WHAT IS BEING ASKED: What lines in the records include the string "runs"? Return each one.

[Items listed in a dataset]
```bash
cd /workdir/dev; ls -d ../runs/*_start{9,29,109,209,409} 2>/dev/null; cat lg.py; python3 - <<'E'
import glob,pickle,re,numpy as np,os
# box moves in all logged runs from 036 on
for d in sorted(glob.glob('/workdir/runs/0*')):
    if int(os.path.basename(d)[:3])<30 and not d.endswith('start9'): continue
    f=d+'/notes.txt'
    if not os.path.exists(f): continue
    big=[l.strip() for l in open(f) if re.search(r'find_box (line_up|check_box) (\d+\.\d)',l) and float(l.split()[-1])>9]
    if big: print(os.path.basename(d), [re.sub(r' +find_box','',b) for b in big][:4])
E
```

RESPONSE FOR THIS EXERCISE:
cd /workdir/dev; ls -d ../runs/*_start{9,29,109,209,409} 2>/dev/null; cat lg.py; python3 - <<'E'
# box moves in all logged runs from 036 on
for d in sorted(glob.glob('/workdir/runs/0*')):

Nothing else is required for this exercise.